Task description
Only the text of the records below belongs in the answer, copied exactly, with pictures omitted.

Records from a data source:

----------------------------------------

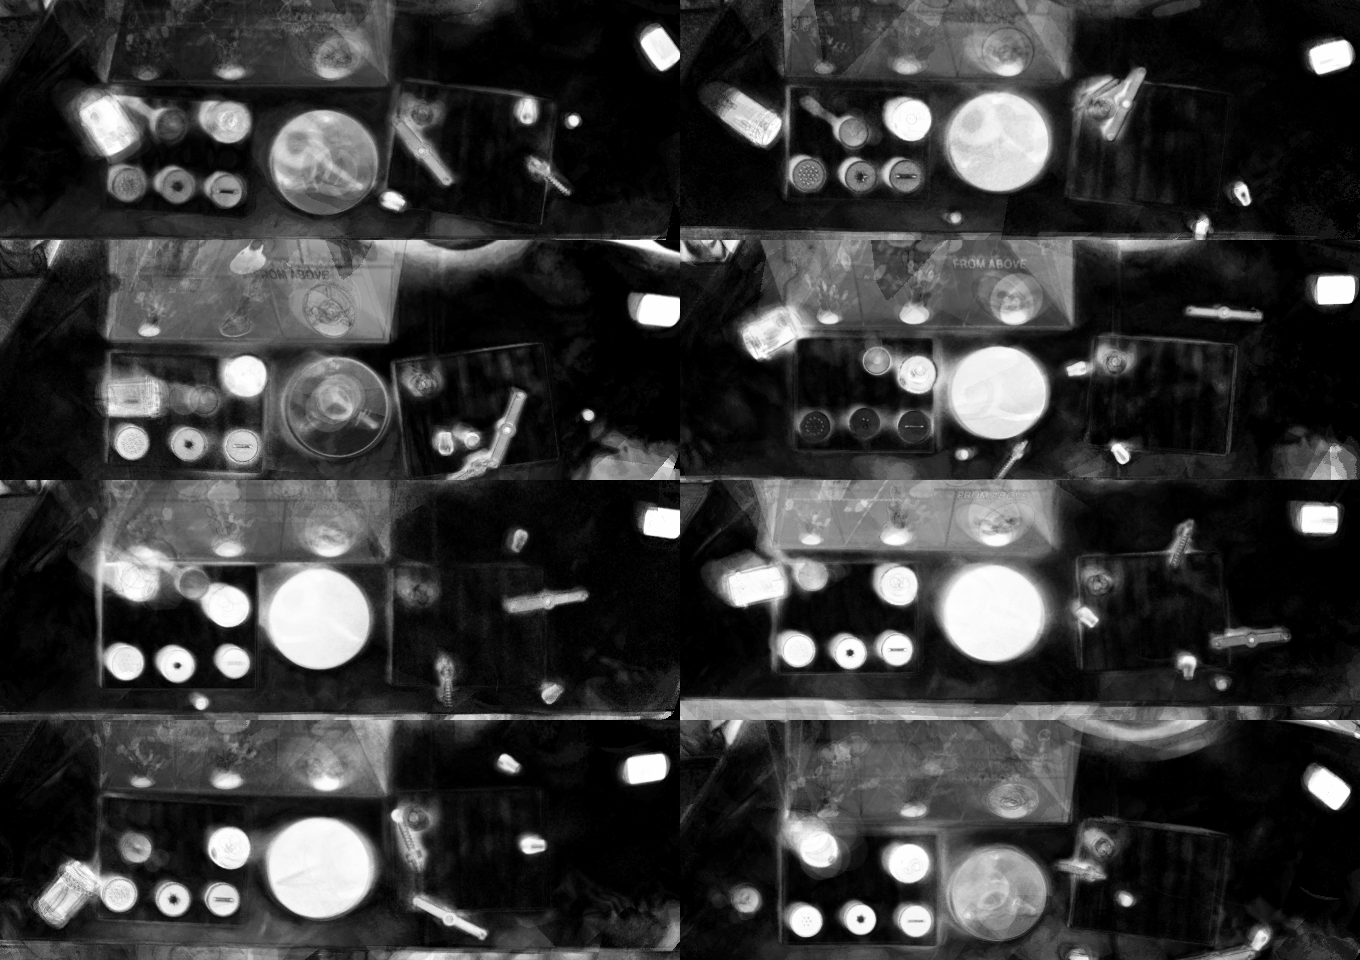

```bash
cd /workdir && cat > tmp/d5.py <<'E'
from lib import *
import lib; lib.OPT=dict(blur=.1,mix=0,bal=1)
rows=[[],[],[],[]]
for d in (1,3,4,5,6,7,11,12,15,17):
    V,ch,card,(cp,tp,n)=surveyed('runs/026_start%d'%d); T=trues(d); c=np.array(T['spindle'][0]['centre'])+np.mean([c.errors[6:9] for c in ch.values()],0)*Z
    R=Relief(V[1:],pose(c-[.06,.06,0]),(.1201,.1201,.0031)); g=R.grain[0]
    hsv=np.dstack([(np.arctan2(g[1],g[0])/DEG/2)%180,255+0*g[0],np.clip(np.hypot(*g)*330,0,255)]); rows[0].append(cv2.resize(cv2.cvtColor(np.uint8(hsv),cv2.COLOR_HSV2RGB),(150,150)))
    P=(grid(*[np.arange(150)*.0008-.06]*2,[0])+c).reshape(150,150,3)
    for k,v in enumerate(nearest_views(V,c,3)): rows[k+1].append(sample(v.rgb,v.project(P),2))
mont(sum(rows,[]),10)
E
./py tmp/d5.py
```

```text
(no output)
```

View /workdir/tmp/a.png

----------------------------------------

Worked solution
```bash
cd /workdir && cat > tmp/d5.py <<'E'
from lib import *
import lib; lib.OPT=dict(blur=.1,mix=0,bal=1)
rows=[[],[],[],[]]
for d in (1,3,4,5,6,7,11,12,15,17):
    V,ch,card,(cp,tp,n)=surveyed('runs/026_start%d'%d); T=trues(d); c=np.array(T['spindle'][0]['centre'])+np.mean([c.errors[6:9] for c in ch.values()],0)*Z
    R=Relief(V[1:],pose(c-[.06,.06,0]),(.1201,.1201,.0031)); g=R.grain[0]
    hsv=np.dstack([(np.arctan2(g[1],g[0])/DEG/2)%180,255+0*g[0],np.clip(np.hypot(*g)*330,0,255)]); rows[0].append(cv2.resize(cv2.cvtColor(np.uint8(hsv),cv2.COLOR_HSV2RGB),(150,150)))
    P=(grid(*[np.arange(150)*.0008-.06]*2,[0])+c).reshape(150,150,3)
    for k,v in enumerate(nearest_views(V,c,3)): rows[k+1].append(sample(v.rgb,v.project(P),2))
mont(sum(rows,[]),10)
E
./py tmp/d5.py
```

```text
(no output)
```

View /workdir/tmp/a.png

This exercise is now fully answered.